Смирившись, Казачинский отбыл на склад – выбивать себе форму, а Яшу Опалин вскоре вызвал к себе и поручил ему сопровождать Петровича, который должен был найти и допросить Евгения Богдановского – любовника убитой в парке студентки Левашовой.
– Какая у нас версия? – спросил Петрович напрямик. – Девушку убили, приняв ее за другую? Или что?
– Никаких версий, – отрубил Опалин, насупившись. – Все версии – только после фактов. Ты говоришь с Богдановским, потом едешь в парк Горького, идешь в ресторан на пароходе, предъявляешь фотографии официантке Находкиной и выясняешь, кого именно из двух женщин она видела 11 июля. Яша идет с тобой и учится на практике. Всё!
После ухода коллег Опалин закурил папиросу, приоткрыл окно, чтобы выветрился дым, перечитал показания дворника Яхонтова и, позвонив по телефону, велел доставить на допрос Варвару Резникову, няньку убитых близнецов.
Когда конвойные милиционеры привели Варвару и удалились, Опалин предложил ей сесть. Она с сомнением поглядела на казенный жесткий стул, но после некоторого колебания осторожно присела на его краешек. Раздавливая в пепельнице окурок, Иван не переставал исподволь следить за нянькой. Из всех эпитетов к ней больше всего, наверное, подходило слово «заморенная». Он знал, что ей двадцать с небольшим, но Варвара казалась старше своих лет.
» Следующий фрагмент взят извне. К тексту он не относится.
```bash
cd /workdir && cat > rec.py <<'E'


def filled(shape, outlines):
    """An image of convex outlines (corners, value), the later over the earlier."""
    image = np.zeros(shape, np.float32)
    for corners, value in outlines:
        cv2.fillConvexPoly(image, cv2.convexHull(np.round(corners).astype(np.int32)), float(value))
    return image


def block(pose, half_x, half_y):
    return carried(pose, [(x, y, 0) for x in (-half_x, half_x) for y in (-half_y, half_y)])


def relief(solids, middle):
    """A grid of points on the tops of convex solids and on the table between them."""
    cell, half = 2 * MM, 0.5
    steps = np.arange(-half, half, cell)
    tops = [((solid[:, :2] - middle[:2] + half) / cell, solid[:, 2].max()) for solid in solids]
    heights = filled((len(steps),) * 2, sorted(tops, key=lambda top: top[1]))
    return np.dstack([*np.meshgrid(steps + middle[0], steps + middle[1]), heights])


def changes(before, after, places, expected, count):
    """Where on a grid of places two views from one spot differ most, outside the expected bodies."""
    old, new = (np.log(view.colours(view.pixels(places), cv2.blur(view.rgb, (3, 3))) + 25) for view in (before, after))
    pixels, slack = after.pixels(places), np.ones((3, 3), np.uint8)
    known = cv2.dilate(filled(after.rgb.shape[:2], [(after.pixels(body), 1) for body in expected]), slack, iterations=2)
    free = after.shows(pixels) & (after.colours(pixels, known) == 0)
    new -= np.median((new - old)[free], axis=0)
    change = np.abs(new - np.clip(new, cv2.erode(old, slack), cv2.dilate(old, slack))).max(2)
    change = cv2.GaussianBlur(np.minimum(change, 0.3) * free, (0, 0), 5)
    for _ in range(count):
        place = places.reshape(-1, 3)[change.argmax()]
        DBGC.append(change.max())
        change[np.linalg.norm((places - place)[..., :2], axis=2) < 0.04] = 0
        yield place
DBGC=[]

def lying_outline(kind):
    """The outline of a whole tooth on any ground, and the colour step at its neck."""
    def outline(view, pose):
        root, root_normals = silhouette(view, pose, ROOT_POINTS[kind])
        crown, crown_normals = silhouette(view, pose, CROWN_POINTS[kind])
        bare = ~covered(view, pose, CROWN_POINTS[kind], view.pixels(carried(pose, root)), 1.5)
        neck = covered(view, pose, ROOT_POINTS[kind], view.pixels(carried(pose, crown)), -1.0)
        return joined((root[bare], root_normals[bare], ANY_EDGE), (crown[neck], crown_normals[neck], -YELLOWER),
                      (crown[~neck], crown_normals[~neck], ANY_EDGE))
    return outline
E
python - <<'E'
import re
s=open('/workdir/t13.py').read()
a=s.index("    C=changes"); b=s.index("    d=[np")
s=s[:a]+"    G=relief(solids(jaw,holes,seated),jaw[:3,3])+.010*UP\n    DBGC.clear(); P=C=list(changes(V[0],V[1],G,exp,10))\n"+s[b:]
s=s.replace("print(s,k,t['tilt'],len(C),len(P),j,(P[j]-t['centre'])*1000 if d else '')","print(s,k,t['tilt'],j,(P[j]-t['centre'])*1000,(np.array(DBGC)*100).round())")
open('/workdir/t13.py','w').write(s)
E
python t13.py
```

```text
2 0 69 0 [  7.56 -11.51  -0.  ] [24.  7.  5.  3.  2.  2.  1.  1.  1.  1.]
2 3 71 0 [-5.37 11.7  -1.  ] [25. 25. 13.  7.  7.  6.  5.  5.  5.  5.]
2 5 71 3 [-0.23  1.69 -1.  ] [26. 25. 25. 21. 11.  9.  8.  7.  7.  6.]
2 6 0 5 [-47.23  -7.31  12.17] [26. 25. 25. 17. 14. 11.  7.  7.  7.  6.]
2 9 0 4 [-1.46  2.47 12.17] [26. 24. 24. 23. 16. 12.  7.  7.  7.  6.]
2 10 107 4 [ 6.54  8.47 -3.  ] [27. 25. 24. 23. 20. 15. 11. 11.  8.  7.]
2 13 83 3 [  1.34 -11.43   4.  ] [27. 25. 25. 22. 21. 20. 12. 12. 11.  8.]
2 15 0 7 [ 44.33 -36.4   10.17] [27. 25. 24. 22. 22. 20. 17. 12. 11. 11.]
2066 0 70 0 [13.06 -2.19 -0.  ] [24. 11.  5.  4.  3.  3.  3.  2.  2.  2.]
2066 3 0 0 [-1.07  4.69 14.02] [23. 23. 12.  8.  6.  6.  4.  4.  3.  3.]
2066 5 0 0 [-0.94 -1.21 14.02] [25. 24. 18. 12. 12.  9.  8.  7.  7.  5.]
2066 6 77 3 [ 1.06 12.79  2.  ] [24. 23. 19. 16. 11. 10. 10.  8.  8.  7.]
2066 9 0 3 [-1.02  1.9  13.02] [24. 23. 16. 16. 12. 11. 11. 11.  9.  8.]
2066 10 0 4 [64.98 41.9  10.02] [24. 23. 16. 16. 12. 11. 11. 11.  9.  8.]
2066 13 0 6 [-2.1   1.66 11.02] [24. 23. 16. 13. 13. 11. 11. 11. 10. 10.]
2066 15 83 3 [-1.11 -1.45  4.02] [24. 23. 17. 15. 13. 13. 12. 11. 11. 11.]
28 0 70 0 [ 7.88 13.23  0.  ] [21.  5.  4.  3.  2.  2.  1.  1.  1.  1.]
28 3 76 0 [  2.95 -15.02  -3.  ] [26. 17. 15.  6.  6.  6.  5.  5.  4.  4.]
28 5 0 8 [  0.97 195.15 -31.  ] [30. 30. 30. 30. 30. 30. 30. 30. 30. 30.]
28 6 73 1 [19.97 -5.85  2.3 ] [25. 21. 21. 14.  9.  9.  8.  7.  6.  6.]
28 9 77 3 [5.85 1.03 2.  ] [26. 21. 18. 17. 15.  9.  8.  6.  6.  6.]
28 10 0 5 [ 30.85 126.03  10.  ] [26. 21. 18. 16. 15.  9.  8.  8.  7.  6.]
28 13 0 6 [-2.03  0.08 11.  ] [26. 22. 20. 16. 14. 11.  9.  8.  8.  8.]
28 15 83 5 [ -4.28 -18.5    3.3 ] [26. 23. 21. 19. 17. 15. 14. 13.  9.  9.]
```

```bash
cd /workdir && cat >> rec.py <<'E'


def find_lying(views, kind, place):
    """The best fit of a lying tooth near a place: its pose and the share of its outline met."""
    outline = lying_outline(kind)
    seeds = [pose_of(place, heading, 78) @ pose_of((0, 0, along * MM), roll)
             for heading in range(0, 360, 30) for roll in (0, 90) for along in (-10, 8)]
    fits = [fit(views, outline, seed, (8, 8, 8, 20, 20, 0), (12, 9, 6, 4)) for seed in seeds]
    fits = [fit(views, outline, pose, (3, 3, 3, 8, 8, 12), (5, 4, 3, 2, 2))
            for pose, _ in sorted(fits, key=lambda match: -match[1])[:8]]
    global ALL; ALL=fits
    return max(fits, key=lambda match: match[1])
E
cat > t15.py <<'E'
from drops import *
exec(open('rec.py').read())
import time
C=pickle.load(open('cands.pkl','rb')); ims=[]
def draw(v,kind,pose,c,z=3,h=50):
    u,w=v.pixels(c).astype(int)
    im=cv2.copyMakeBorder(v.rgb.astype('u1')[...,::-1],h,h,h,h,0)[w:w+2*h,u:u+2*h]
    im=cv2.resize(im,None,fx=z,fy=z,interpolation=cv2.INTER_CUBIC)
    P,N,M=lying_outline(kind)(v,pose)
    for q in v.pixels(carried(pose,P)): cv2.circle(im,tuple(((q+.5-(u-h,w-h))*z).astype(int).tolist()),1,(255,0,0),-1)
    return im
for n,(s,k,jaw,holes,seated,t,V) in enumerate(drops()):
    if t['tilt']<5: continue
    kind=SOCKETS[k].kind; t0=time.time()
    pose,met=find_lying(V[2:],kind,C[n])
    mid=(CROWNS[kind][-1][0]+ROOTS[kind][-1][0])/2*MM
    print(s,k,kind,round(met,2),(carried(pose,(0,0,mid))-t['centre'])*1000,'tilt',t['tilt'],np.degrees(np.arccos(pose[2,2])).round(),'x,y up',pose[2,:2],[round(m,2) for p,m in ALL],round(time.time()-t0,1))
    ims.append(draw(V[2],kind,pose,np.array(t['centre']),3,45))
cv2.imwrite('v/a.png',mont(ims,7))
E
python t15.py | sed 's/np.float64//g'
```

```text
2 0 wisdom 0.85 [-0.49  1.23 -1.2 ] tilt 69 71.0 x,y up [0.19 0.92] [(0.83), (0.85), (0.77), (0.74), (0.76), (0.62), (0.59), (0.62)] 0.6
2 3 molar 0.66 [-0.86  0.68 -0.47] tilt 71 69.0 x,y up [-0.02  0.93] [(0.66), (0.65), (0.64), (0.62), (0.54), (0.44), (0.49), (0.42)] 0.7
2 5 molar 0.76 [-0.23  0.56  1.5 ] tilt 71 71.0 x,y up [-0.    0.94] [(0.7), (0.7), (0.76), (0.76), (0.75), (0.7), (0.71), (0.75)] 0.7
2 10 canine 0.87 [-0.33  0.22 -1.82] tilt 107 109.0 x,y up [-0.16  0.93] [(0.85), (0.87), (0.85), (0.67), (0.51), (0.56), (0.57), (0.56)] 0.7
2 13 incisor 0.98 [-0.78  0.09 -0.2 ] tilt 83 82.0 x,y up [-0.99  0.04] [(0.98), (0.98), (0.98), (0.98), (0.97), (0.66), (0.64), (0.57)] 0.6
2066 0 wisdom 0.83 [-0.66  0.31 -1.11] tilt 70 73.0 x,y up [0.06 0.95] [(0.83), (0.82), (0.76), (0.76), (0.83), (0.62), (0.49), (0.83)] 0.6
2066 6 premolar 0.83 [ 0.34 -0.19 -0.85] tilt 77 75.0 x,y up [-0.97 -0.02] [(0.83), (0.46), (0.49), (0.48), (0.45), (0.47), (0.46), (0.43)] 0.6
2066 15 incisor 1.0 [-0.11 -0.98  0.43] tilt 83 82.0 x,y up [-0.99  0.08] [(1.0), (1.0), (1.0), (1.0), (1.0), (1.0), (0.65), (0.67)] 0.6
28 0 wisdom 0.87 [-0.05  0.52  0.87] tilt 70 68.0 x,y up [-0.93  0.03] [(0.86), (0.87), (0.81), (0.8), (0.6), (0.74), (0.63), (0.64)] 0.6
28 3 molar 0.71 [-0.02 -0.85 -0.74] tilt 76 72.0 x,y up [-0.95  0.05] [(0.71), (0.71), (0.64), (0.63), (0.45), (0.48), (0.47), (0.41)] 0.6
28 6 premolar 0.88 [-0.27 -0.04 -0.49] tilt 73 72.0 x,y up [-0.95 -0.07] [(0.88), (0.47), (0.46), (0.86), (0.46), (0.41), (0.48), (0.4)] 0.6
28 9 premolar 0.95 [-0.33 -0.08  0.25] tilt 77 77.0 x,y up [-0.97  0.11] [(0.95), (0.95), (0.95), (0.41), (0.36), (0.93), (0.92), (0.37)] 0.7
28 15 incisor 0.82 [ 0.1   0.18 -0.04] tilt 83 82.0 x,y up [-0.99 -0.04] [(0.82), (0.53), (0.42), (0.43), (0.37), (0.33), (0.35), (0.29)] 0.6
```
Худая, тонкогубая, лишенная ярких красок, она чем-то напоминала стертую картинку, сутулилась и смотрела настороженно, как человек, не ожидающий от жизни ничего хорошего.
– Как у вас тут… – пробормотала Варя, скользнув взглядом по большим, массивным, темным шкафам, еще дореволюционным, которые при последнем царе числились за московским сыском, а потом кочевали с угрозыском по нескольким адресам, пока не очутились в кабинете Опалина на Петровке. В шкафах хранилась часть дореволюционных архивов, и порой Иван открывал дверцу, вынимал из пахнущей пылью стопки какую-нибудь папку и просматривал ее содержимое. Ничего уникального там не было, обычные полицейские дела, и, читая их, Опалин все больше убеждался, что люди не меняются, что они убивают, грабят, мошенничают по одним и тем же причинам, какие бы времена ни стояли на дворе и чьи бы портреты ни красовались в казенных кабинетах.
«Интересно, что она собиралась сказать? – подумал он. – Как у вас тут тесно? Как у вас тут мрачно? Или – что?» Но Варя уже собралась и словно ушла в свою раковину, как улитка.
– Я допрашиваю вас как свидетеля, пока – как свидетеля, – начал Опалин, – и должен вас предупредить, что по статье 95 ложные показания могут повлечь за собой срок до трех месяцев, а в особо серьезных случаях и до двух лет. Вчера я уже говорил вам об этом, но вы, по-моему, меня не слушали.